In 1983, we spent our summer vacation in the Maritimes. The Polar Battle Bear was something I picked up at the Woolco in the Mayflower Mall, in Sydney, Nova Scotia. I don’t remember any particulars, unfortunately, such as the moment I saw that gorgeous Hector Garrido box art depicting the Polar Battle Bear’s guns blazing, a crazy-eyed Snow Job at the wheel, a far-more insane, bare-chested Gung-Ho holding onto the railbars in the back, along with Flash, whose red pads stuck out in any battlefield and especially in the snow. In my mind, I associate that purchase with my grandmother, since we were visiting her, and with Short-Fuze, who she bought for me that same summer. I can’t imagine we made too many trips to the mall, given it was an hour away. However, I do remember playing with the Polar Battle Bear that summer, on the kitchen floor at my grandmother’s, fiddling around with the front two cannons. To this day, I’m still not entirely sure I’ve ever set them right… Short-Fuze was there, and I remember that, but I don’t remember any of the 1983 Joes. (Maybe they were all sold out when I bought the Battle Bear…) I also remember owning GI Joe #15, one of the earliest Joe comics I owned.
The memories I associate with the Polar Battle Bear and Short-Fuze were some of my earliest, happiest, most pure memories as a child playing with GI Joes.
Honestly, 1983 has to be my favourite year for GI Joe. If any three things drew me into being a lifelong Joe fan, it was the intensity of Airborne’s eyes on his card art, reading “Yellowknife” on Snow Job’s Canadian cardback, and playing with Polar Battle Bear on the floor in my Grandma’s house, back in the summer of 1983.
In the more recent past, the Polar Battle Bear was one of the first vehicles I acquired when I started collecting as an adult, arriving just behind a few of the original 1982 vehicles and the Headquarters Command Centre. I even acquired a beautiful, never assembled, boxed Polar Battle Bear through a lucky bid on eBay in 2014. Outside of carded Airborne and carded Snow Job, it probably has the most sentimental value of any collectible I own. Whenever I open it up I jump into a friggin’ time machine, and I’m so glad to have it.
My grandmother passed in 2006. Her house had been sold by then to a distant relative, and still stands to day. I’ve made a point of driving by it every time I’ve visited Cape Breton since then.

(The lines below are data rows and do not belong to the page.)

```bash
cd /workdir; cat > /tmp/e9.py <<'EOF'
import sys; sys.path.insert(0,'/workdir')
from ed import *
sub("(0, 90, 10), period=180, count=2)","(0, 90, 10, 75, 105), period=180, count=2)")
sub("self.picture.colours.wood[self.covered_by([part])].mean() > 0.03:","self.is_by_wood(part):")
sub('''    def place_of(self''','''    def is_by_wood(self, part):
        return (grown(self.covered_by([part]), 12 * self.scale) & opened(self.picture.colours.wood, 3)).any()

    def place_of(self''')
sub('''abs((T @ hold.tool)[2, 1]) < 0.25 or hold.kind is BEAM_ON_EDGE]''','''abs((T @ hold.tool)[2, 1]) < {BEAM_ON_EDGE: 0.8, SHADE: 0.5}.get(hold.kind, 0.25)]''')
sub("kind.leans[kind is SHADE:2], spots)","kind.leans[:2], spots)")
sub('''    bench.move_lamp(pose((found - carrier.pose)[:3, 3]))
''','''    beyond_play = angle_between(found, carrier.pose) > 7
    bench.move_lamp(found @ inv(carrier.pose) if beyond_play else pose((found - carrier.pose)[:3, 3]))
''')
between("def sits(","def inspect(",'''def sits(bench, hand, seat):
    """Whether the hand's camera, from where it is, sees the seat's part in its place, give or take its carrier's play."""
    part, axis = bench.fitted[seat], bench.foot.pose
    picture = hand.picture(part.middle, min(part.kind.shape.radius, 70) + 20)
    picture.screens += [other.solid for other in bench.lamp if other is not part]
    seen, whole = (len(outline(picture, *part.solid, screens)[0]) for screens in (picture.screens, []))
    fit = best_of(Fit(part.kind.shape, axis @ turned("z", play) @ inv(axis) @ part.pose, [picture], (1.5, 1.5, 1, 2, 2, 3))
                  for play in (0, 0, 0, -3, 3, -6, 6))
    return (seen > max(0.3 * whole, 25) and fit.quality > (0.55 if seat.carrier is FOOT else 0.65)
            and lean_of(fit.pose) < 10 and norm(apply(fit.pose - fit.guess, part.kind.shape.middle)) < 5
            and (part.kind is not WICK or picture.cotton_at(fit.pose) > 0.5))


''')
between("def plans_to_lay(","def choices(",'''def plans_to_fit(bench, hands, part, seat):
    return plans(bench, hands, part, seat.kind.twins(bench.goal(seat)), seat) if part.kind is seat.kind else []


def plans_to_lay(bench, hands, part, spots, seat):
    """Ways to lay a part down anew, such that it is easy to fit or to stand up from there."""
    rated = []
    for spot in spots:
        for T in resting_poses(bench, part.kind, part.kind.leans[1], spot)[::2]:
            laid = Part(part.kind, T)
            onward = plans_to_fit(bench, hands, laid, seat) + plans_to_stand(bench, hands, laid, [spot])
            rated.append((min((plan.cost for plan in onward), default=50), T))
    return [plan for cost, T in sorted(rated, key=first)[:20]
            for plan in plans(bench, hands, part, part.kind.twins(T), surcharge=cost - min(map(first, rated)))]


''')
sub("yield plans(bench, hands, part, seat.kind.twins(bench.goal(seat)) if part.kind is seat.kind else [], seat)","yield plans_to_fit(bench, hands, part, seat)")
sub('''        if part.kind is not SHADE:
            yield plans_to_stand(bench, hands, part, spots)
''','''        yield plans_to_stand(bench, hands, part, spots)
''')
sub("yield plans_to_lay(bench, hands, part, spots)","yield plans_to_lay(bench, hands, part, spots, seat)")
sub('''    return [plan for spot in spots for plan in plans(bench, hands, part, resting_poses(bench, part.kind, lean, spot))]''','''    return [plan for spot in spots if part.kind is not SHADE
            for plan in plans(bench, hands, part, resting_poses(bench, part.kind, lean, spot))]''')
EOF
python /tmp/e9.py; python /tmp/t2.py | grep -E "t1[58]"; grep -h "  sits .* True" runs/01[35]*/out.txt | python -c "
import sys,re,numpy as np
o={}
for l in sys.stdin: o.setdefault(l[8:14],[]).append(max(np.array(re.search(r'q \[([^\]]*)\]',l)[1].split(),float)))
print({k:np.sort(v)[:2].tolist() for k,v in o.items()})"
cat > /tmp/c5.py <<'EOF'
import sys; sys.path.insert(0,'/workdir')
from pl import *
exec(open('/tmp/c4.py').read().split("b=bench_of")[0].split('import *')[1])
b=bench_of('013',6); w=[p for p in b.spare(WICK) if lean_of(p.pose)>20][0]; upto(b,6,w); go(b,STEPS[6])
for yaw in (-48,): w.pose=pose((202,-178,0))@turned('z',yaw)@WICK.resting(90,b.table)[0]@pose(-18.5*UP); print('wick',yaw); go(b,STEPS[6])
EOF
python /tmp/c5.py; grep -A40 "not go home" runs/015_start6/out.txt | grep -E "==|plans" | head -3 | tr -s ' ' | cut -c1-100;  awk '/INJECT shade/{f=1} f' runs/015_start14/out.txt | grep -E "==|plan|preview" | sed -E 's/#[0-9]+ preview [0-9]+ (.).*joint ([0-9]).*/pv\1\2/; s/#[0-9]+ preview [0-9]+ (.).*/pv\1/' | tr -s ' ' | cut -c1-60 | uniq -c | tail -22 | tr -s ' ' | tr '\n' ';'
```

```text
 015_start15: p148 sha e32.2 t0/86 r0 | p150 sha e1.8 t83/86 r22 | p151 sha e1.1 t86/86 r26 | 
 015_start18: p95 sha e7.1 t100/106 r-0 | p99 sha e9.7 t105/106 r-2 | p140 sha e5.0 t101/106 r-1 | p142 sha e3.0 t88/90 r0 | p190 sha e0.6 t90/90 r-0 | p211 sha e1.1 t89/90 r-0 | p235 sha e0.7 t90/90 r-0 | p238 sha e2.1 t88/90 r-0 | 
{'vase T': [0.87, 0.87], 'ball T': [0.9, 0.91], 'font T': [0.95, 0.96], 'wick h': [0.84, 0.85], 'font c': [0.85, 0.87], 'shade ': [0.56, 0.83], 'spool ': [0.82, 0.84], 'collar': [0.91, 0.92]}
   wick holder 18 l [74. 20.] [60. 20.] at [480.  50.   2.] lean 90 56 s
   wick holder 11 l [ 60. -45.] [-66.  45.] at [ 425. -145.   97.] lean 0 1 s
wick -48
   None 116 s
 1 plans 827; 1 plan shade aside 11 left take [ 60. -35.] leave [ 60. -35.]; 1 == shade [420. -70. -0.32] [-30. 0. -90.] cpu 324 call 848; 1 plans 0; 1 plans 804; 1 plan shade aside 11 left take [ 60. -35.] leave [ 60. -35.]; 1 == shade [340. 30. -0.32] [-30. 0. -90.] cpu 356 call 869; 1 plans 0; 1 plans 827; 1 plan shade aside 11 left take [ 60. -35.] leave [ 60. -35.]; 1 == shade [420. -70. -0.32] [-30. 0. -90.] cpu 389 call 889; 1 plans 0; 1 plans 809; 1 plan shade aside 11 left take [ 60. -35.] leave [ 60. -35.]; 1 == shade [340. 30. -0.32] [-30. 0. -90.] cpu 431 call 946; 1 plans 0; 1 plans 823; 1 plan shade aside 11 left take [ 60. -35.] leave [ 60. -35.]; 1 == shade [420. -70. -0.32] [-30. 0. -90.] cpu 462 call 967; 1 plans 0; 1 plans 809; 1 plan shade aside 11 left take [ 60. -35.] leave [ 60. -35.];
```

A few notes on the Polar Battle Bear’s box:
- I appreciate the subtle irony of Snow Job being from Yellowknife and driving a snowmobile, given that Yellowknife once claimed the distinction of being the only provincial or territorial Capital where driving a snowmobile within city limits was legal
- I also appreciate some of the distinctions in the prototype displayed on the box art, including black steering handles (vs grey), fully looped railbars (vs. open handles), a white bar for pivoting the cannons (vs. grey), a hood scoop element on the black piece over the engine canopy (vs. smooth), and simpler, pointier versions of the laser cannons

2 replies on “1983 Polar Battle Bear”
Your posts are a lot of fun to read!
The Polar Battle Bear is one of the best small vehicles in the Joe line, the size of it is perfect, I’ve never ridden a snowmobile, but it looks to be to scale, but more importantly it’s the right size to be fun to play with, without using two hands!
Good catches on all those differences from the prototype and the production. The prototype steering wheel looks a lot better.
Thanks. Your posts are great too, and your photos make mine look like they were drawn and coloured by second graders!
It was the little touches with the Battle Bear. I especially like that there are handles for passengers to hold onto, unlike on something like the Devilfish where your two buddies would bail as soon as you hit the gas.